Forward-Looking Statements

      This document, including the documents incorporated by reference, contain “forward-looking statements” within the meaning of the U.S. Private Securities Litigation Reform Act of 1995 that relate to future events or the Company’s future financial performance. Statements containing words such as “could”, “expect”, “may”, “anticipate”, “believe”, “intend”, “estimate”, “plan” and similar expressions constitute forward-looking statements. The Company disclaims any intention or obligation to update or revise any forward-looking statements, whether as a result of new information, future events or otherwise, except as required by applicable securities laws.
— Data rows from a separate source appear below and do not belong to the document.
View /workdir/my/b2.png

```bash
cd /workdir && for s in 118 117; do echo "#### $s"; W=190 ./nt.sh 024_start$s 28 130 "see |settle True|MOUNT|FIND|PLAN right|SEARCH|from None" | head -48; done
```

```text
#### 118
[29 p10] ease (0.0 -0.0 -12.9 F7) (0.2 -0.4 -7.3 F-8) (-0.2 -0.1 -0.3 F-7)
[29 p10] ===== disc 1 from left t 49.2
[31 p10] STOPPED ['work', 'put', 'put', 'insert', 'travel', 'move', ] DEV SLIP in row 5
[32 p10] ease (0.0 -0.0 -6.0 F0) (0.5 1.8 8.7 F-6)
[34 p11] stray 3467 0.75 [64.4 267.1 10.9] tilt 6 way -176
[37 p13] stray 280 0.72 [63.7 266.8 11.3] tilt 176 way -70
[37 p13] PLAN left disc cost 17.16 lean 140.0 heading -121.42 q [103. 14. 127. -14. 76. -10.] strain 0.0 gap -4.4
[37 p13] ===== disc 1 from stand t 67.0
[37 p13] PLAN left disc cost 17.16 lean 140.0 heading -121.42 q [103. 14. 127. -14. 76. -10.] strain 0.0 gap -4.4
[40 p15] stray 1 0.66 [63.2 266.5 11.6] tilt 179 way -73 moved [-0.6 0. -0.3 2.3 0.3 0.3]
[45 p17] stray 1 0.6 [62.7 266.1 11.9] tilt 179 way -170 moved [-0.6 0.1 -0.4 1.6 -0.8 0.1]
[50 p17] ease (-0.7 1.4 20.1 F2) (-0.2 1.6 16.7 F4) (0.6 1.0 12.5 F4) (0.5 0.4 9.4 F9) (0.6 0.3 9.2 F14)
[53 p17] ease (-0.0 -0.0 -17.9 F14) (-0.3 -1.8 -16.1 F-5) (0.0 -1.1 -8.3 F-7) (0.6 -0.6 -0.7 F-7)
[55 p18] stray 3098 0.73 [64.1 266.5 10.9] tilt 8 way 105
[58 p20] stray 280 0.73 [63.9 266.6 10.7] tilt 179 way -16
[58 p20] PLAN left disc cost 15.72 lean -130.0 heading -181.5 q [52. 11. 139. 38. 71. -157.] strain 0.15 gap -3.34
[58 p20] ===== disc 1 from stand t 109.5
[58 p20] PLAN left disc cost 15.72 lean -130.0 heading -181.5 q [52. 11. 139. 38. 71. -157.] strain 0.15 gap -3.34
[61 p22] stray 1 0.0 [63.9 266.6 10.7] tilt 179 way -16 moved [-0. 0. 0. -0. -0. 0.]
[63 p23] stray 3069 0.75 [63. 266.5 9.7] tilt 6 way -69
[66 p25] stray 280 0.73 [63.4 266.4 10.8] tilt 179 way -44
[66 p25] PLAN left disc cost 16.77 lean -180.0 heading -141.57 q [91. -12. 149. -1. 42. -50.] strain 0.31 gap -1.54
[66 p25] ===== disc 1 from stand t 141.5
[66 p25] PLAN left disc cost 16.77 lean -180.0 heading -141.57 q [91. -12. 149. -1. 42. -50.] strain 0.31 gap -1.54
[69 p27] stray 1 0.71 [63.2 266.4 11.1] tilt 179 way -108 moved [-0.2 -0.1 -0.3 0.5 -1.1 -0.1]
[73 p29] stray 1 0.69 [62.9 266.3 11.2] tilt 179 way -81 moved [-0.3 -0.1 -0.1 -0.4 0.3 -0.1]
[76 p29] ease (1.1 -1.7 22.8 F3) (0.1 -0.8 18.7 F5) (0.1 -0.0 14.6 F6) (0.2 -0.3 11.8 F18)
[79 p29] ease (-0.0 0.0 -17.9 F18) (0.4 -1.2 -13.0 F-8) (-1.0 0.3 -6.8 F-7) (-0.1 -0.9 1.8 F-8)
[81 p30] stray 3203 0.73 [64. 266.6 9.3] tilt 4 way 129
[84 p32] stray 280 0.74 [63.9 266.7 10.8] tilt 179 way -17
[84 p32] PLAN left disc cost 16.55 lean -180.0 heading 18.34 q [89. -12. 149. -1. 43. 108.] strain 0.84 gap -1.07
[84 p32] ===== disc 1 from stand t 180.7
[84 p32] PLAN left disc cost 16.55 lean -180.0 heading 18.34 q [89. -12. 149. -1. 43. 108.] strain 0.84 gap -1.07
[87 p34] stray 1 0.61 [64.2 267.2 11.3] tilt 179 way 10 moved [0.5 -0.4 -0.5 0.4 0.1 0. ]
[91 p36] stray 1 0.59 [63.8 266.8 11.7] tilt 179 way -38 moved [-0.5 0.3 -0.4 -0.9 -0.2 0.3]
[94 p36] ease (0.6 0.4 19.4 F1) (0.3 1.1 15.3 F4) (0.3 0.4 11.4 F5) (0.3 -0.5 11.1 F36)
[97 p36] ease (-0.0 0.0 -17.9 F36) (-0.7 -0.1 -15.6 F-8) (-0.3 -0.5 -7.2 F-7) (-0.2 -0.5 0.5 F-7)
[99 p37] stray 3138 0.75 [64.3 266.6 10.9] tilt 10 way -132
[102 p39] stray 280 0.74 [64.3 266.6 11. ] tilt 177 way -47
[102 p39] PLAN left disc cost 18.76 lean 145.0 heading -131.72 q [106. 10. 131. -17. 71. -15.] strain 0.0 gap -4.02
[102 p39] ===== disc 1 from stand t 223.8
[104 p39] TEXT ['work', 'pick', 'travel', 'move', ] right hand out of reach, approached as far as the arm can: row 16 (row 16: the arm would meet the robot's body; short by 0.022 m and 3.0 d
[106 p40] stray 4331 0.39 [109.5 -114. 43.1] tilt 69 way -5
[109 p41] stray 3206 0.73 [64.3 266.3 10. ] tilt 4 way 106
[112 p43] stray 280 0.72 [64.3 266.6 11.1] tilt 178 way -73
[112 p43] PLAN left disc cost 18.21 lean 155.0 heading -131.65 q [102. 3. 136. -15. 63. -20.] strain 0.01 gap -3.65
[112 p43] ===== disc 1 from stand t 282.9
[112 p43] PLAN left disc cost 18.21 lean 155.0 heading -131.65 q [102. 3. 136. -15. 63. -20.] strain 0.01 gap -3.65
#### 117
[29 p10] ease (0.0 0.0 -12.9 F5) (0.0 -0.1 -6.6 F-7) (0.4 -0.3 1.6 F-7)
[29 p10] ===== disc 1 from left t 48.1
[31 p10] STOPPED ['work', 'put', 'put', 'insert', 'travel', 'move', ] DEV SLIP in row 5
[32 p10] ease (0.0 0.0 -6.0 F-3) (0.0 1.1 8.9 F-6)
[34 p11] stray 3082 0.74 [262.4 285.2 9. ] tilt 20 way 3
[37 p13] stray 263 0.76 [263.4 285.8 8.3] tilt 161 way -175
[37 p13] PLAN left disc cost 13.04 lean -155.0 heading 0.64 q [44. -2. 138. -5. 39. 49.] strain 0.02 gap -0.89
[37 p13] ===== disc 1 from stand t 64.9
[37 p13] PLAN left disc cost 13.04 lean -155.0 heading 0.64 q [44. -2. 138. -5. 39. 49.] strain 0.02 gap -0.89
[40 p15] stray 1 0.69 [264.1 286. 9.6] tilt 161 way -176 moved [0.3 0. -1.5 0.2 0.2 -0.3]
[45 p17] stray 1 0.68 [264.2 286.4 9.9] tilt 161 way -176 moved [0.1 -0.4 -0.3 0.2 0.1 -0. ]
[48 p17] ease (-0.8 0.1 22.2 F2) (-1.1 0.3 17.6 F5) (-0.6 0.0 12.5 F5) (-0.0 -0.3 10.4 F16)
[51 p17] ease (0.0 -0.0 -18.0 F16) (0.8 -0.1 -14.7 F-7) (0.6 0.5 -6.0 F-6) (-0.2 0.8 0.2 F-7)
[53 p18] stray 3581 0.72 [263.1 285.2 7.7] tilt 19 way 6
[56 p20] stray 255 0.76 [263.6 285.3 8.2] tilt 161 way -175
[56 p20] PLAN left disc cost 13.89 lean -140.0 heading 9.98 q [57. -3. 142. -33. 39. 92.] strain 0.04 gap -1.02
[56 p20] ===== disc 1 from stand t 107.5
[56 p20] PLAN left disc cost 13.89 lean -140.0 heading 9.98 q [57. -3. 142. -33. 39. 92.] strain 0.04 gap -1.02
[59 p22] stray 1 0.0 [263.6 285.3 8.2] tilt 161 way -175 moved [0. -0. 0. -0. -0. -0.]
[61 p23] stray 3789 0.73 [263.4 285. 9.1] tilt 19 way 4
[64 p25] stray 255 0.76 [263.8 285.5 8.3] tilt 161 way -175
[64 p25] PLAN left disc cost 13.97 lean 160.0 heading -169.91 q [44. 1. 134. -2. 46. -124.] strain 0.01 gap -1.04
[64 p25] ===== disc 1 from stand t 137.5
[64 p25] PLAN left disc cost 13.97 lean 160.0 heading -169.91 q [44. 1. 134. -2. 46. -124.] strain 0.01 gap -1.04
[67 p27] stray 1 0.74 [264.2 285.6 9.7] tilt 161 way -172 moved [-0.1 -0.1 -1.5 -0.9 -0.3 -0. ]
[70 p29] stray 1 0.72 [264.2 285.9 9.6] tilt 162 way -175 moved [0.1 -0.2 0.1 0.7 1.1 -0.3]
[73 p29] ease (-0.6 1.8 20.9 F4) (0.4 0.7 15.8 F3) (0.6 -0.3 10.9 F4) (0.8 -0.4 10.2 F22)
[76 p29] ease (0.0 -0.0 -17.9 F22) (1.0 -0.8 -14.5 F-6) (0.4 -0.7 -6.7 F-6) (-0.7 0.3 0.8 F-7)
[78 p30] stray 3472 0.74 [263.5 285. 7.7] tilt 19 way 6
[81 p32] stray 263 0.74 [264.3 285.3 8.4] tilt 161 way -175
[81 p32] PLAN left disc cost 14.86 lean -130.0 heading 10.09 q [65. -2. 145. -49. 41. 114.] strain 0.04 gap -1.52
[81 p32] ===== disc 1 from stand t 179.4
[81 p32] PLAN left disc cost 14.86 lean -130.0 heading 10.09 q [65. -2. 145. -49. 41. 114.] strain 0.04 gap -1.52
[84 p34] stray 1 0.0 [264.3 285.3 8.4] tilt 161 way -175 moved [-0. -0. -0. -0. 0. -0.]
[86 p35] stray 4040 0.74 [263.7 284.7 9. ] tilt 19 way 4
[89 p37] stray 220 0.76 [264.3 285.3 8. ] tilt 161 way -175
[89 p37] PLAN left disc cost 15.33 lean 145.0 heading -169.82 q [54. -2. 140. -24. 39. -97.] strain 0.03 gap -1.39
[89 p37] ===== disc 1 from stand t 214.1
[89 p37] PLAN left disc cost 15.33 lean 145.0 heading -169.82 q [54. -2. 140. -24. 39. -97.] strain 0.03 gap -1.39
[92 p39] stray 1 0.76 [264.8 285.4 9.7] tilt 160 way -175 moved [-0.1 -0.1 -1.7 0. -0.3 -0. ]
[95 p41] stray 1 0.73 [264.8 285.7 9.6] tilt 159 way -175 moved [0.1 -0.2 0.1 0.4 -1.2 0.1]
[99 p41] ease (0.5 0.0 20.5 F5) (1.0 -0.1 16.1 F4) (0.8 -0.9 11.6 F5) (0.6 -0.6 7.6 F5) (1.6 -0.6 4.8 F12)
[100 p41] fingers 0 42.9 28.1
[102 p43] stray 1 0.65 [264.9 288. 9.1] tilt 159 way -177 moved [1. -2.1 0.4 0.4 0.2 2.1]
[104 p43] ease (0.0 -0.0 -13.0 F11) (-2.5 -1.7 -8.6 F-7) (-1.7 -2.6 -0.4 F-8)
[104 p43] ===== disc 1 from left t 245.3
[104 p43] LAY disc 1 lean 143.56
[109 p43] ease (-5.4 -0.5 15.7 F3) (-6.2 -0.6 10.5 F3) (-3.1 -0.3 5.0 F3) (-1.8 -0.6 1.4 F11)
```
      Forward-looking statements are subject to important risks, uncertainties and assumptions that are difficult to predict. The results or events predicted in forward-looking statements may differ materially from actual results or events. Some of the factors that could cause actual results or events to differ from current expectations include the following:

  fluctuations in supply and demand for fertilizer, including fluctuations as a result of economic or political conditions in the Company’s markets, which can cause volatility in the prices of the Company’s fertilizer products;
 
  changes in competitive pressures, including pricing pressure;
 
  unexpected or adverse weather conditions, which can impact demand for fertilizer and timing of fertilizer sales during the year;
 
  volatility in the price of natural gas, which is the primary raw material used for the Company’s nitrogen products, and risks associated with the Company’s continued ability to manage natural gas costs in the United States through hedging activities;
 
  fluctuations in the prices and availability of other raw materials, including sulfur, which is a primary input in the Company’s phosphate operations;
 
  unexpected mining conditions, which could change the Company’s costs of production for potash and phosphates or cause changes in reserve estimates;
 
  changes in capital markets and in currency and exchange rates;
 
  the outcome of legal proceedings;
 
  changes in government regulations, including environmental regulations, which could increase the Company’s costs of compliance and otherwise affect the business; and
 
  acquisitions the Company may undertake in the future.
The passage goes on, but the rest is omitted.